Taxpayer Ripoff

Inclement weather shuts down bowl game that Dallas paid oodles for

Inclement weather shuts down bowl game that Dallas paid oodles for

Cotton Bowl Stadium
Courtesy photo

A bowl game that cost Dallas taxpayers a bundle got canceled due to inclement weather.

The Servpro First Responder Bowl, taking place on December 26 at Cotton Bowl Stadium, was suspended due to lightning during the first quarter at 12:59 pm, then finally canceled at 2:20 pm.

"In the interest of safety for our teams and fans, the 2018 Servpro First Responder Bowl was unable to be continued," said executive director Brant Ringler in a statement. "The decision was made after lengthy consultation with emergency personnel, both universities, ESPN, and Cotton Bowl Stadium staff."

The game was between the Boston College Eagles and the Boise State Broncos. It has officially been ruled a no-contest.

In September, the Dallas City Council approved a $300,000 payment to ESPN for two years of the game, which has been played on the day after Christmas since 2012. So that's $150,000 down the toilet.

Voting in favor of squandering taxpayer money on the game were Rick Callahan, Tennell Atkins, Mayor Mike Rawlings, Adam McGough, Casey Thomas, Jennifer Staubach Gates, and Mark Clayton.

Atkins said that "It will showcase the city of Dallas, that we are looking out for our first responders," and Rawlings tweeted that "in Dallas, we love football and we love our first responders" — despite the fact that no first responders benefited from the game in any way.

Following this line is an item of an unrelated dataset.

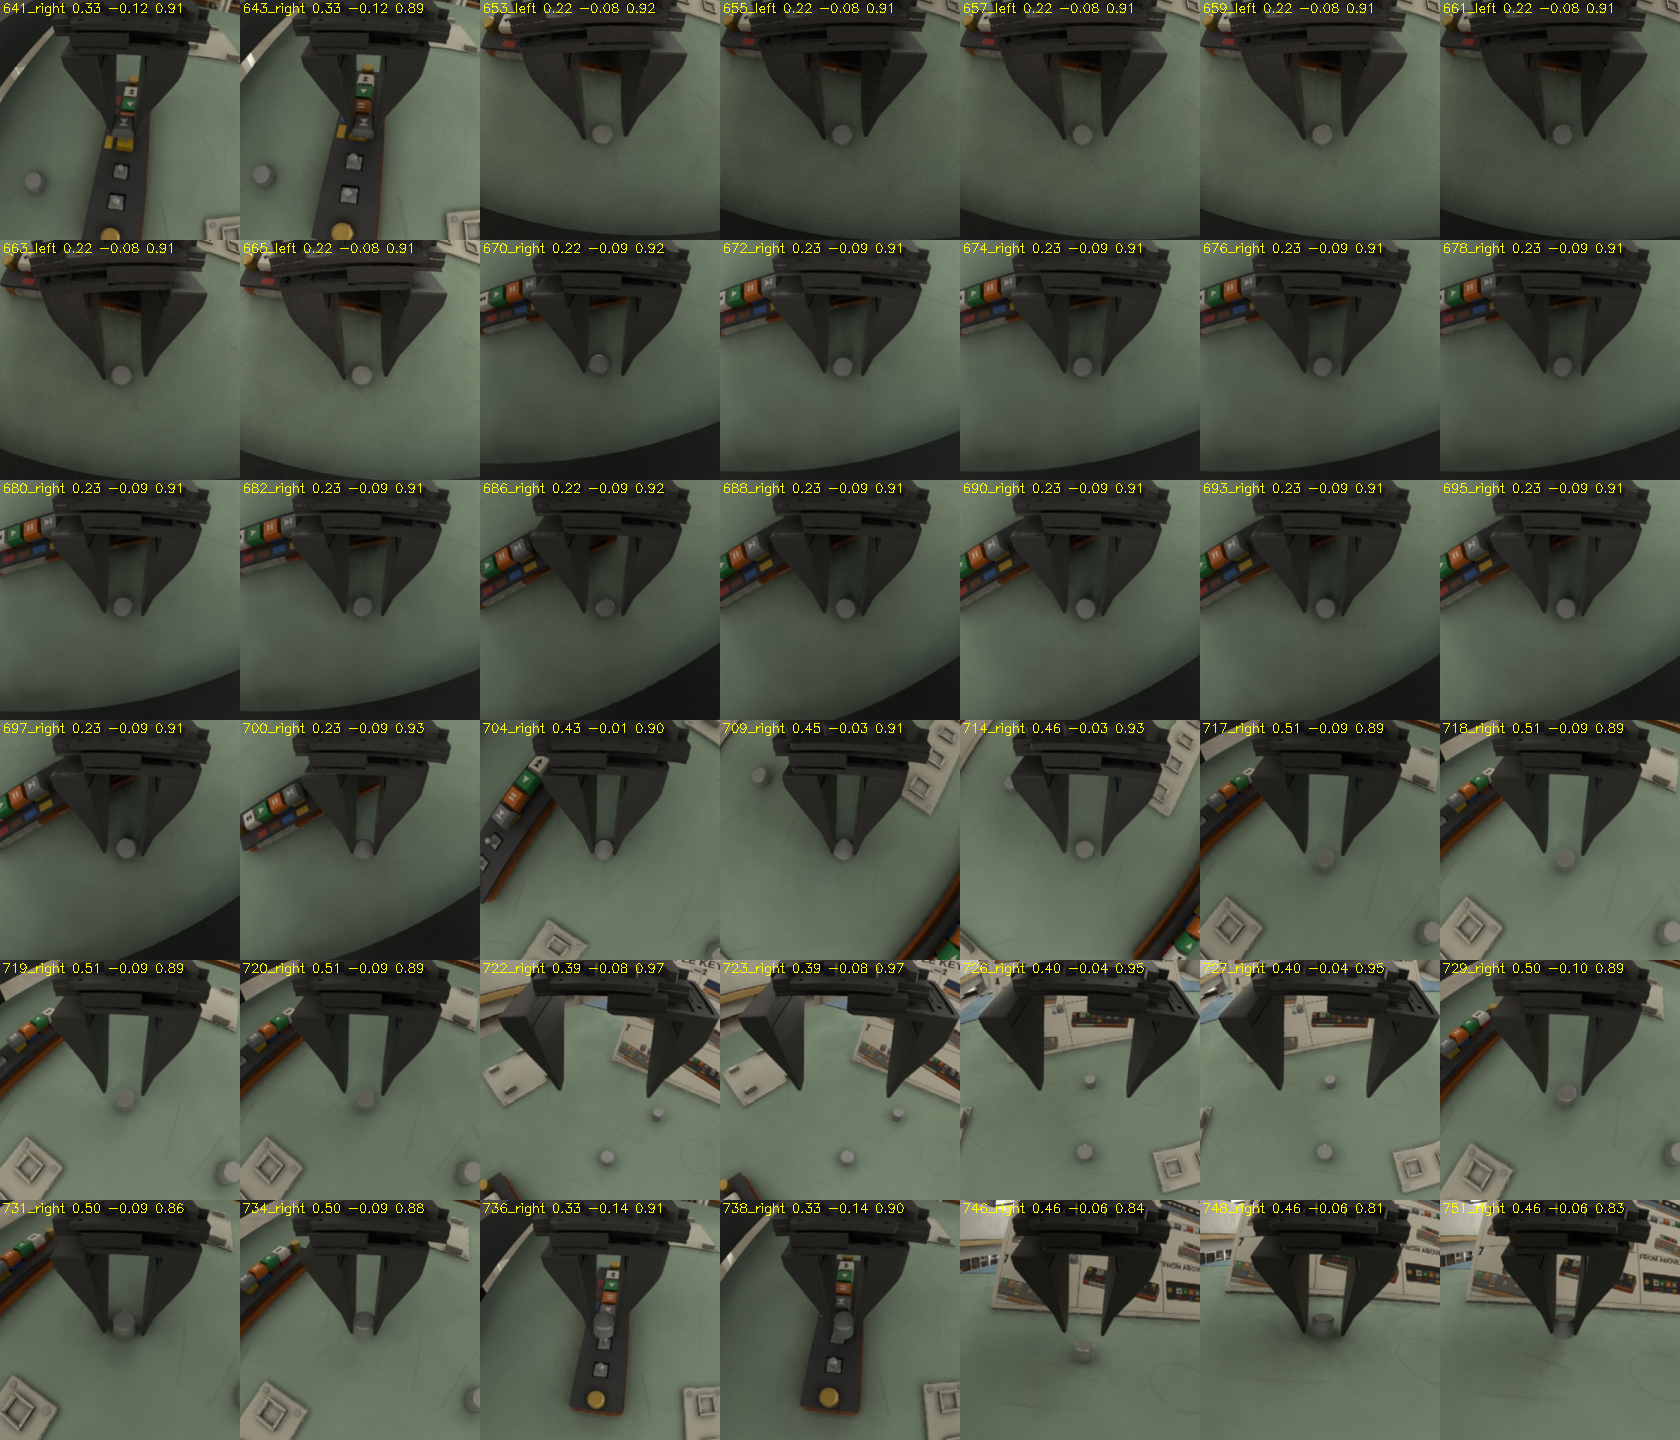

In response to the cancellation, City Council member Scott Griggs said, "I hope City of Dallas taxpayers get a refund from ESPN and Walt Disney. And I wish the City Council would get taxpayers out of the day-after-Christmas-low-tier bowl game business. $30,000/minute is a little expensive."

But according to Willis Winters, director of Dallas' Park and Recreation Department, the city will not get a refund.

A VP for ESPN said that safety was their primary concern in calling the game.

"After more than an hour since stoppage of play, and with review of the active lightning and thunderstorm cells still in the area of the Cotton Bowl, it was determined that the game should be called," said Pete Derzis. "All parties were concerned about player safety first and foremost, and with that being the primary concern, as well as the fans in attendance, it was a unanimous decision to cancel the game."